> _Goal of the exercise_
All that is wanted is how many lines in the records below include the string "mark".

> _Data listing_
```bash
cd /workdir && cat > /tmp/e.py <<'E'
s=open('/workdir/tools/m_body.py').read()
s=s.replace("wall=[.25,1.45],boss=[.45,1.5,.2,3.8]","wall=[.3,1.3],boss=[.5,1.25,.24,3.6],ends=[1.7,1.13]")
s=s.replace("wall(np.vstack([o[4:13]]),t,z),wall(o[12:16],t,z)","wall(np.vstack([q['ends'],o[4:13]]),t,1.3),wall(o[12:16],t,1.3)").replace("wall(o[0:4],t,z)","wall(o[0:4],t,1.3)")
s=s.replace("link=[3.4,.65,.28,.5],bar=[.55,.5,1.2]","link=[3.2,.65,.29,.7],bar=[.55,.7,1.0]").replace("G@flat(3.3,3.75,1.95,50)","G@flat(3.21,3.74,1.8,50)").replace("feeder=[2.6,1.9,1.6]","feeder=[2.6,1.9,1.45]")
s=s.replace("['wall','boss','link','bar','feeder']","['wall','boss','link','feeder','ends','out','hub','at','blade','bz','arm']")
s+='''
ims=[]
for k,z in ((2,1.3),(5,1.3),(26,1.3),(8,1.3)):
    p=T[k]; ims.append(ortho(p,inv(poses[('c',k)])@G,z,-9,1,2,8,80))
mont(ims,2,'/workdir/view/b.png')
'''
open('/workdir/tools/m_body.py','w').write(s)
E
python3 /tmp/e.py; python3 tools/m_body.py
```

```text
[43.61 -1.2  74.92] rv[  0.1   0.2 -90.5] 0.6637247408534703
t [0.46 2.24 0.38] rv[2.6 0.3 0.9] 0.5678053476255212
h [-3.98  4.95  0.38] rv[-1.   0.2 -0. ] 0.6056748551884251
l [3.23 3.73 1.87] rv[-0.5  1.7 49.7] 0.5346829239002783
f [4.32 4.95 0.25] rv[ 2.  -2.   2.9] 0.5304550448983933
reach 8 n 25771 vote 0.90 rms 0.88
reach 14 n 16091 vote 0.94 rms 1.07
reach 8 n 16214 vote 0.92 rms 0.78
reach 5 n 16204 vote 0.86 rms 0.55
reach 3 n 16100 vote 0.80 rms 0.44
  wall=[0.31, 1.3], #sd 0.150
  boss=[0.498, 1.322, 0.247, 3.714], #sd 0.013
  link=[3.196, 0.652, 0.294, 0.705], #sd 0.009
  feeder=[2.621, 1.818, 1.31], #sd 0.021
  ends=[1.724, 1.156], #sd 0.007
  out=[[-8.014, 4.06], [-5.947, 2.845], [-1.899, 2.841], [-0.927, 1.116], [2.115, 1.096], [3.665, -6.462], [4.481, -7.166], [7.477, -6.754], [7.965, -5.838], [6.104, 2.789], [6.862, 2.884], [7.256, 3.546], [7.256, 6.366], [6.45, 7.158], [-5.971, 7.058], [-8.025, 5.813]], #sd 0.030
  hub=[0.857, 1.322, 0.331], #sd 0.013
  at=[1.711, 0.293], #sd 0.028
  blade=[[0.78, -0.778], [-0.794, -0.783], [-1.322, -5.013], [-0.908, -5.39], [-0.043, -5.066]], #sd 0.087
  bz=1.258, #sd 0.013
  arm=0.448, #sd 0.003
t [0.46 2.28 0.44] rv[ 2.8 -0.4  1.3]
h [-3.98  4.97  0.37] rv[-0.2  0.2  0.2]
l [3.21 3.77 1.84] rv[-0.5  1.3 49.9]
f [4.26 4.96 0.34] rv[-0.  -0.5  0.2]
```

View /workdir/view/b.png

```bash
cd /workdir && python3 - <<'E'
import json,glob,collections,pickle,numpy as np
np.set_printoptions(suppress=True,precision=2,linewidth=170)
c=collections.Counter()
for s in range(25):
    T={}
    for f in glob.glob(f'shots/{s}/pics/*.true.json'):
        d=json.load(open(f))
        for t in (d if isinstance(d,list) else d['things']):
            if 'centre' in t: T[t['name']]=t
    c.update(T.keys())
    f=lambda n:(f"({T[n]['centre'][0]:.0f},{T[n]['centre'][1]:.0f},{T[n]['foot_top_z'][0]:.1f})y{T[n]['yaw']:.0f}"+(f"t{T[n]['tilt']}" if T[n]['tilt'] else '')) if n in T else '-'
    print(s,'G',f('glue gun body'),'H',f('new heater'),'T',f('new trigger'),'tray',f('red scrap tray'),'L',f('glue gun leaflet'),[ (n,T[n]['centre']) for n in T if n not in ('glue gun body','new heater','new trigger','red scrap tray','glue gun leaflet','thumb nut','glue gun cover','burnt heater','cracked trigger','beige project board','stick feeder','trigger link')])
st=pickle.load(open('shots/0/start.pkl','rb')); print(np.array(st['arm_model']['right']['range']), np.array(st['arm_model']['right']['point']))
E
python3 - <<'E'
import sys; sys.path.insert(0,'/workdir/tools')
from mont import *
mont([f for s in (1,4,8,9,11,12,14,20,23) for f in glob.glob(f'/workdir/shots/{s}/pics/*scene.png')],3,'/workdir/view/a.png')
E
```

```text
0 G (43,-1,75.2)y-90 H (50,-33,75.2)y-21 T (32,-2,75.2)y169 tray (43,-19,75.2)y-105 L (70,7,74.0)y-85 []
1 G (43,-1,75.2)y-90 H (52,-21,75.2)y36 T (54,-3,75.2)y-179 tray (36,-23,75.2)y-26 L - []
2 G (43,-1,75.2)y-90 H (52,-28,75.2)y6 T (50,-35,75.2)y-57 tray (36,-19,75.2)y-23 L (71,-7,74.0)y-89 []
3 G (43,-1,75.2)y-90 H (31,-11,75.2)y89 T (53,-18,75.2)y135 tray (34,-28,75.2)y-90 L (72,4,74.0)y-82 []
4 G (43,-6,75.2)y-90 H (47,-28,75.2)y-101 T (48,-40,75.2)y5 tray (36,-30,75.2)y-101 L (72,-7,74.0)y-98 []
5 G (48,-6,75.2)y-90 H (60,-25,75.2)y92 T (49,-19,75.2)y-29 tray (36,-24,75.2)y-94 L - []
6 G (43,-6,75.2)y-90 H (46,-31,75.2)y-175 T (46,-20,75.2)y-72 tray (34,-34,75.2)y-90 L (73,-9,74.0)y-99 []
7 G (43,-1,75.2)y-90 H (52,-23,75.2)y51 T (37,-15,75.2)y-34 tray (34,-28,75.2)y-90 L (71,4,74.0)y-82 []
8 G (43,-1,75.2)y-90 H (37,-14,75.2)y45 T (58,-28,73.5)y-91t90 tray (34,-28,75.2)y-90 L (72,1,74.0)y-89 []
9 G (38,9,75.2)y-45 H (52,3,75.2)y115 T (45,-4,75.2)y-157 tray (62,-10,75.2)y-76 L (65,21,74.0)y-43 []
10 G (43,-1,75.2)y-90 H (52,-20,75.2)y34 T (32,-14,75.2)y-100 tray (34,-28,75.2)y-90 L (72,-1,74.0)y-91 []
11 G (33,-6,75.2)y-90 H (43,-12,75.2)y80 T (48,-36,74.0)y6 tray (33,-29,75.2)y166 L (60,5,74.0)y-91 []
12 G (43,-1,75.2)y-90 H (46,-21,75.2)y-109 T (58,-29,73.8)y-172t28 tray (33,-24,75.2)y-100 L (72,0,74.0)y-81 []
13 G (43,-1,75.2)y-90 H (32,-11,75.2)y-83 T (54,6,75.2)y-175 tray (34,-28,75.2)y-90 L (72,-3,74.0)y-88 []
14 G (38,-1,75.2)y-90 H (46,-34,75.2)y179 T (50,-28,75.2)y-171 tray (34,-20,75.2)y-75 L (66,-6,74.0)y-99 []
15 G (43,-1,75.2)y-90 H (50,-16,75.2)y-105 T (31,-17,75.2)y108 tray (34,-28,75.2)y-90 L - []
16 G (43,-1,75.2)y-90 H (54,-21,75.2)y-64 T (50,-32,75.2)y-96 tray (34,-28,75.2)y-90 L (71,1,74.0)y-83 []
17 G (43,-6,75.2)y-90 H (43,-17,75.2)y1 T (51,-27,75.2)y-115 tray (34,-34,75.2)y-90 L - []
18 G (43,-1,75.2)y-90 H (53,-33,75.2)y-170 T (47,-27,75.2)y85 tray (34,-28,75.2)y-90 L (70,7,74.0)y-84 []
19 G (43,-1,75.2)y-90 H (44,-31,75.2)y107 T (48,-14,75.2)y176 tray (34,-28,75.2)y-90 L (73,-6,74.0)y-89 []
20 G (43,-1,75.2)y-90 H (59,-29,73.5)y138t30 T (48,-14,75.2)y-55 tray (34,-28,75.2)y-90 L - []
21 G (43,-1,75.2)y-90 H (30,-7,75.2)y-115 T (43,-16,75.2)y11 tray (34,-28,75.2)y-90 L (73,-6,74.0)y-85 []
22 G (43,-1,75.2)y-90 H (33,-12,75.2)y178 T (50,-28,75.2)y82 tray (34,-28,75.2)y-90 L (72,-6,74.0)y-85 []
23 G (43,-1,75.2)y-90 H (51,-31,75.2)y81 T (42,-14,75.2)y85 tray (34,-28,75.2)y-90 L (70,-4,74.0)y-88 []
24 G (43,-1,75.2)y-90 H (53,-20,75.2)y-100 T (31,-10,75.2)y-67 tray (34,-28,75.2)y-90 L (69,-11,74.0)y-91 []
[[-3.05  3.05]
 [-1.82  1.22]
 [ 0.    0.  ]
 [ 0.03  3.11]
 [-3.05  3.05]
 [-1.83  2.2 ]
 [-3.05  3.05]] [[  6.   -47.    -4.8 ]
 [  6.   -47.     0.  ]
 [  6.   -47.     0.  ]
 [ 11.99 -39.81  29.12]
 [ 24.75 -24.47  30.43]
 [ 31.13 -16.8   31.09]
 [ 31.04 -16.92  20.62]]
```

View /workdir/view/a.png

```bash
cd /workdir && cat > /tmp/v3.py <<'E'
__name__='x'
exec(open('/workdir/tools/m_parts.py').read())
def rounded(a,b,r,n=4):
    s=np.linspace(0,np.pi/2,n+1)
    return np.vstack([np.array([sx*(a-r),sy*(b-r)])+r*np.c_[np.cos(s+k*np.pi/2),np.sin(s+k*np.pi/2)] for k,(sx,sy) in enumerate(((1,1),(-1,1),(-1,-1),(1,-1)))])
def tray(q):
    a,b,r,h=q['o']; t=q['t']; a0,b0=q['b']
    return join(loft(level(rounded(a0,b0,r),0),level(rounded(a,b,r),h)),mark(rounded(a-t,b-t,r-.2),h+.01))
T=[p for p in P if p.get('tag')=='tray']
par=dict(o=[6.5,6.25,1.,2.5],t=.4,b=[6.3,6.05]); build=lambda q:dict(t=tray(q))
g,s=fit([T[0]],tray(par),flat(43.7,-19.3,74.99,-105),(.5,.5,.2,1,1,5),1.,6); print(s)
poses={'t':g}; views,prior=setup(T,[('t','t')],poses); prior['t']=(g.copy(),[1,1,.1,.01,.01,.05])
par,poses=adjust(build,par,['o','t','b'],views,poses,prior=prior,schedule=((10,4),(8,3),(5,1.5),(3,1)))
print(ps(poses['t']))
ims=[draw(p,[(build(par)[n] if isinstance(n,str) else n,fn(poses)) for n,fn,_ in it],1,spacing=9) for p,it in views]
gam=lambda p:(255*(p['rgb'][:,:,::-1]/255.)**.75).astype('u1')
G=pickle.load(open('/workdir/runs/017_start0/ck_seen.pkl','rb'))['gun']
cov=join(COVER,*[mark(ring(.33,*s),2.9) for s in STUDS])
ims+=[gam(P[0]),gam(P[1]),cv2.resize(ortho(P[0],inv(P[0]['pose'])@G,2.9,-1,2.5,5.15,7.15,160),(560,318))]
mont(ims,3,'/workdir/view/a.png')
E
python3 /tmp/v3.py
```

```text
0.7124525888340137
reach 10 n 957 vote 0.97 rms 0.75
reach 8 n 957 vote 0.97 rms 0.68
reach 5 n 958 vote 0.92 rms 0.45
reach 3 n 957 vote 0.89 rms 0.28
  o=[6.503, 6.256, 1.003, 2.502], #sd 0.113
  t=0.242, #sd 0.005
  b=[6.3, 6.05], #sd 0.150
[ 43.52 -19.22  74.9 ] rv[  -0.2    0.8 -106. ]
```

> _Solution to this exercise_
2